A leading Egyptian architect has condemned plans to demolish of a historic railway engineering building in central Cairo as part of a government-led redevelopment of Ramses Square, warning it signals a broader erasure of architectural heritage.
Yehia Alzeny, founder of the Diwan of Architects, said the building currently slated for demolition—known as the Egypt Railways Engineering Headquarters—was not only architecturally distinctive but held “immense historical value.”
“The building bears witness to Egypt’s advancement in a different era, when we had the world’s second-oldest railway line and managed it from this very building,” Alzeny told Al Manassa.
Constructed in 1908, the building was officially listed as architecturally significant under Law 144 of 2006, which protects structures of historical or aesthetic value. However, the Ministry of Housing in May 2024 issued a decree removing several properties in western Cairo from that protected list—including the headquarters at 6 El-Galaa Street.
Alzeny believes this was a deliberate move. “It was a preemptive step to make way for the square’s redevelopment,” he said.
The removal followed an earlier decision by former Cairo governor Khaled Abdel Aal, who in August 2023 reclassified Ramses Square and neighboring areas—including El-Sabtiya and Kobri El-Limon—as zones marked for “replanning.” The reclassification grants authorities wide leeway to alter existing infrastructure.
Ramses Square is more than a transportation hub; it is the symbolic heart of Cairo’s modernity. Anchored by Misr Station, Egypt’s central railway terminal, the square connects Cairo to cities across the country via a rail network that began in 1856—when Khedive Ismail signed an agreement with the British to build a line between Cairo and Alexandria, making Egypt the first country in Africa, and the second globally after Britain, to launch a railway.
Yet critics like Alzeny say the process has lacked public consultation. “We were stunned when we learned the building had been delisted in May,” he said. “There was no community dialogue, no transparency. It violates professional ethics.”
According to him, the railway HQ is not the only casualty. Three additional heritage buildings, including the historical Sabtiya Market, were also torn down to make room for a multi-level public transit hub.
The demolition also defies earlier visions for Ramses Square, Alzeny said. In 2009, Egypt held an international competition for its redevelopment, eventually selecting a proposal that preserved the railway building. But that plan was shelved without explanation.
“Instead, we got a project we don’t know the origins of—one that involves senseless destruction,” he added.
Despite government insistence that the new plan will enhance mobility and beautify the capital, experts question the tradeoff.
“You don’t build the future by bulldozing the past,” said Alzeny, who warned against transforming a historic urban district into “just another interchange.”

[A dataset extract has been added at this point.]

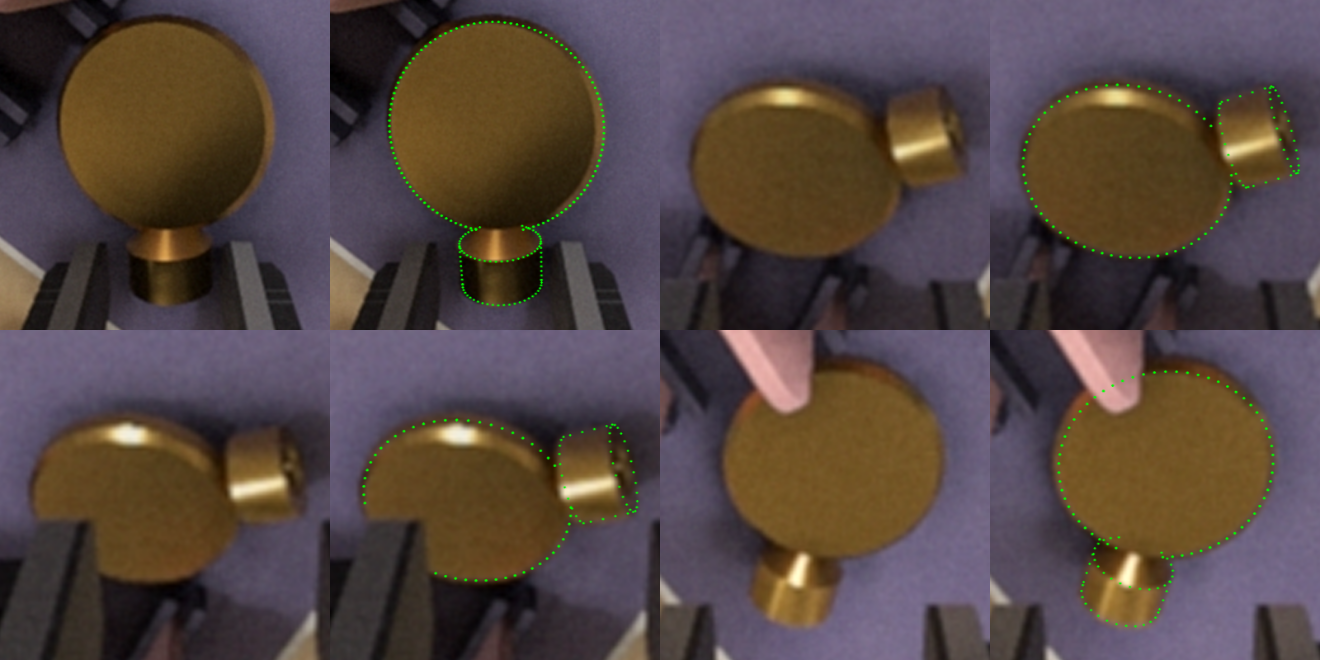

Current Cairo governor Ibrahim Saber has defended the redevelopment, saying the city “spares no effort to support initiatives that present Cairo as an open-air museum of civilization.”
But the demolition appears to contradict Egypt’s legal obligations under its own heritage protection laws.
Law 144 of 2006 prohibits the demolition of architecturally or historically significant buildings and mandates their upkeep. Cairo’s Khédivial core, where Ramses Square is located, is one of the capital’s few remaining 19th-century neighborhoods.
“We need a real public conversation about projects that reshape the identity of historic places,” Alzeny said. “Deleting heritage buildings for a highway ramp is professionally unacceptable.”
He added that the Diwan of Architects is preparing to formally petition Egypt’s Engineering Syndicate, urging it to take a public stance and consult with state agencies to stop the razing of the railway engineering building.
“As specialists, we can’t make top-down decisions without consulting the very people who live in and around these places,” Alzeny said.
The demolition decision was cheered by prominent businessman Naguib Sawiris, who wrote on X: “That building is decrepit and completely useless. It’s not even a heritage site. I started my career there—the elevator was always broken, and the stairs were falling apart.”
Al Manassa reached out to Governor Saber via phone and WhatsApp for comment but received no response by time of publication.
Ramses Square and the neighboring Sabtiya district are home to multiple buildings previously listed under Egypt’s heritage protection laws. These laws restrict demolition, mandate public consultation, and require official maintenance of registered buildings.